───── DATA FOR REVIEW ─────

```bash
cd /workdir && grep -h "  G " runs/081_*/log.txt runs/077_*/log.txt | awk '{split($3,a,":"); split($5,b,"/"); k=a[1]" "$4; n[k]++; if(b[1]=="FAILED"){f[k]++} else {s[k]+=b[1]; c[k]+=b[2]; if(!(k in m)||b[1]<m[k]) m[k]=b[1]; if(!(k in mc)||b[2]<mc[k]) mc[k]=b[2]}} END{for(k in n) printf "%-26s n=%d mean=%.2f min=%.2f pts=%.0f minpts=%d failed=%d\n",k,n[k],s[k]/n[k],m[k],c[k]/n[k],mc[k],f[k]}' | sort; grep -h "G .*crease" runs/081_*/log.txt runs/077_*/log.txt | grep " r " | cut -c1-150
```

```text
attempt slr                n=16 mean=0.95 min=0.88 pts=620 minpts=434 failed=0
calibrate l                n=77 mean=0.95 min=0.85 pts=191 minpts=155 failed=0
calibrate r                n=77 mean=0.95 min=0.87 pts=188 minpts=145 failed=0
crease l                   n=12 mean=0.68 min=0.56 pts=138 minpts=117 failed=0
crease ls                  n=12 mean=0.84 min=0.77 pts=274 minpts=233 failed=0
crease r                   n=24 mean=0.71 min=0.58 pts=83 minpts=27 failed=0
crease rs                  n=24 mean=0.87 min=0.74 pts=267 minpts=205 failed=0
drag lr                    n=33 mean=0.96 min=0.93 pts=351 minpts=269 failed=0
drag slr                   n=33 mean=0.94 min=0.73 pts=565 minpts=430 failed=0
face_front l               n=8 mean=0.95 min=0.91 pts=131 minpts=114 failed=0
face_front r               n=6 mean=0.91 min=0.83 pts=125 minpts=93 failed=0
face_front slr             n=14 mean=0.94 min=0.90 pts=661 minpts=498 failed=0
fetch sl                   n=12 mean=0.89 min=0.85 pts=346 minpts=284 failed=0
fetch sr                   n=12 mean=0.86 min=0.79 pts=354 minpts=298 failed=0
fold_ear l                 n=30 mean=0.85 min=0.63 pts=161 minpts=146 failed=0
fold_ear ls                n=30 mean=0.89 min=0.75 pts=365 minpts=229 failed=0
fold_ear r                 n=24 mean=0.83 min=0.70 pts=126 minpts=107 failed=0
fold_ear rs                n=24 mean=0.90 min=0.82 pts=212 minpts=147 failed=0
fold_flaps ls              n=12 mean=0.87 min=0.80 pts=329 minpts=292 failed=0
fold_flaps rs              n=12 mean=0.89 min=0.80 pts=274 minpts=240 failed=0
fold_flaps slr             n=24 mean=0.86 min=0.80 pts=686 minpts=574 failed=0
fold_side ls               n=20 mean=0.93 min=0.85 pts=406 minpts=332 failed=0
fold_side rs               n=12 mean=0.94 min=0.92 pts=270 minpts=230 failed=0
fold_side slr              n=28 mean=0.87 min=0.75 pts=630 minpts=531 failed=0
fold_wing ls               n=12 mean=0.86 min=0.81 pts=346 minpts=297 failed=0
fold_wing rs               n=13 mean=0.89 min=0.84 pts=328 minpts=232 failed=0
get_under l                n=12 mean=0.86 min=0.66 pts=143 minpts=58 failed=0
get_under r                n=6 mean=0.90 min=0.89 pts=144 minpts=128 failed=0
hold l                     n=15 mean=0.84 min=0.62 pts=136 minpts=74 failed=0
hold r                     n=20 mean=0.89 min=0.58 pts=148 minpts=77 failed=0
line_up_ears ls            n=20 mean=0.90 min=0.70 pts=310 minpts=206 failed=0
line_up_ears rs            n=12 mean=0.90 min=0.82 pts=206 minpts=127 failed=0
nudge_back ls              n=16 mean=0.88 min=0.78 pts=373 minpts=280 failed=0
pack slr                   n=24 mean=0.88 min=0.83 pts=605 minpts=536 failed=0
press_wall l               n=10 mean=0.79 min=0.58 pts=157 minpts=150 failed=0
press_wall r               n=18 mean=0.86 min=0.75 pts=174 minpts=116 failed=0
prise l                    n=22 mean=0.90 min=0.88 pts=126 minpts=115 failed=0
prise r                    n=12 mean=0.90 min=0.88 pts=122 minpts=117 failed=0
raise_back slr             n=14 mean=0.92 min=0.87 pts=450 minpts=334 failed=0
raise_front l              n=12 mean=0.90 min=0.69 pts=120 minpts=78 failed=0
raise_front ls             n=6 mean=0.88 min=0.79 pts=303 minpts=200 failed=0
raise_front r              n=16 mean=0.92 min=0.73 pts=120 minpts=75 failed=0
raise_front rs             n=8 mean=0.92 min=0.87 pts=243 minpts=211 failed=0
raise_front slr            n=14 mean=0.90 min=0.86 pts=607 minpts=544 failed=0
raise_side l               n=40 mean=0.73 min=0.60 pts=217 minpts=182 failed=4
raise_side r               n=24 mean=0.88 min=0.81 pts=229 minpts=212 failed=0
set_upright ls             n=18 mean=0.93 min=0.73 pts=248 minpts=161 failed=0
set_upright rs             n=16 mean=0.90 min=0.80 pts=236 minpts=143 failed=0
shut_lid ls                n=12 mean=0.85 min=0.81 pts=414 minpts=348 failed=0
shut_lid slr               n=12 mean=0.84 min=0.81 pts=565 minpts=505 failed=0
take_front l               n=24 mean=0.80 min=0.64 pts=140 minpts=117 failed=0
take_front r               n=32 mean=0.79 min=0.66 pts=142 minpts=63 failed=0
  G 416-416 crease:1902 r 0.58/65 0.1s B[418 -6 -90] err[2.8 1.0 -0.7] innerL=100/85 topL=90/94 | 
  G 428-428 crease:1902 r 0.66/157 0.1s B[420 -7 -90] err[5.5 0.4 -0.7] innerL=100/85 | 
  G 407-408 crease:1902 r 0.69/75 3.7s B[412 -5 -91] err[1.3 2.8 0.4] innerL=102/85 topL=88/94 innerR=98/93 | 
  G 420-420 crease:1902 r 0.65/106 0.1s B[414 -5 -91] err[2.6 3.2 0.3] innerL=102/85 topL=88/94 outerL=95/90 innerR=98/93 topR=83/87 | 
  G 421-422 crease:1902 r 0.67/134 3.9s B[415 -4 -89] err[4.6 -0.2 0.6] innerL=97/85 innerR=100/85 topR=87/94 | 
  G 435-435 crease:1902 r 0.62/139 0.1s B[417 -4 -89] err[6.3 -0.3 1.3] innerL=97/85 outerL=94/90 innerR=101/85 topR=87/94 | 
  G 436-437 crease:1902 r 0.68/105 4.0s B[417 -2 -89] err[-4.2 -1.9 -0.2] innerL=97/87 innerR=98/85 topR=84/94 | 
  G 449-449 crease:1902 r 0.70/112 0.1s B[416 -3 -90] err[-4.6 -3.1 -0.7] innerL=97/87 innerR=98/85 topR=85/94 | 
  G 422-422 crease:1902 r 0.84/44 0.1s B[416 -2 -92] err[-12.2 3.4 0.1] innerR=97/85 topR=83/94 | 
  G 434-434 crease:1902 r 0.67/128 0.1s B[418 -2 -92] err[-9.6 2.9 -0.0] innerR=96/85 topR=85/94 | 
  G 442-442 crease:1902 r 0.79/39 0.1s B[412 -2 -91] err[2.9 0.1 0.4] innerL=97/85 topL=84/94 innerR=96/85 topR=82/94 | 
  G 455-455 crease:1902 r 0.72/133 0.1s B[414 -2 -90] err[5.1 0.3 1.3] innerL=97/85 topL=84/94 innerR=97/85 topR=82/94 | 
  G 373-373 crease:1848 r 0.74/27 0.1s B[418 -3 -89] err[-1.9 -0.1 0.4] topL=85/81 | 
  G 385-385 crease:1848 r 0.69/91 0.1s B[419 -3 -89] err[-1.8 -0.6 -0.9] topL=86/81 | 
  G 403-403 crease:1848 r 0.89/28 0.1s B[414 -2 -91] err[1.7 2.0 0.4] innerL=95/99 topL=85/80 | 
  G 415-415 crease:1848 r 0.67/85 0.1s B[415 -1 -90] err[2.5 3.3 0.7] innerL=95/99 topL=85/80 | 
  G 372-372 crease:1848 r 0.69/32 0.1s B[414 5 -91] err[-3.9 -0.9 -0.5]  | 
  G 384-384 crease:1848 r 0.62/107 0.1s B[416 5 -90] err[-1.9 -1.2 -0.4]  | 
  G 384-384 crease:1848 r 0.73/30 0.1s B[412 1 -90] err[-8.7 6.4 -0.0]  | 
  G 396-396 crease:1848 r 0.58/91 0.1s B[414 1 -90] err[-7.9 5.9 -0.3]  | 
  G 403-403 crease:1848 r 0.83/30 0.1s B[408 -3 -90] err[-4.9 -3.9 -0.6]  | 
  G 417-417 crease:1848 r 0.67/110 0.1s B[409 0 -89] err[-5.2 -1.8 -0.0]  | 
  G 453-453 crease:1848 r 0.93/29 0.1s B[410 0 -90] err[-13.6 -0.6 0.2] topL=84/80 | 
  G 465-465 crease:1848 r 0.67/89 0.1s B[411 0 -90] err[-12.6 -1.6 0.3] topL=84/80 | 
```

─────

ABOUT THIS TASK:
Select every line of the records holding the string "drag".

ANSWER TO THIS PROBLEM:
drag lr                    n=33 mean=0.96 min=0.93 pts=351 minpts=269 failed=0
drag slr                   n=33 mean=0.94 min=0.73 pts=565 minpts=430 failed=0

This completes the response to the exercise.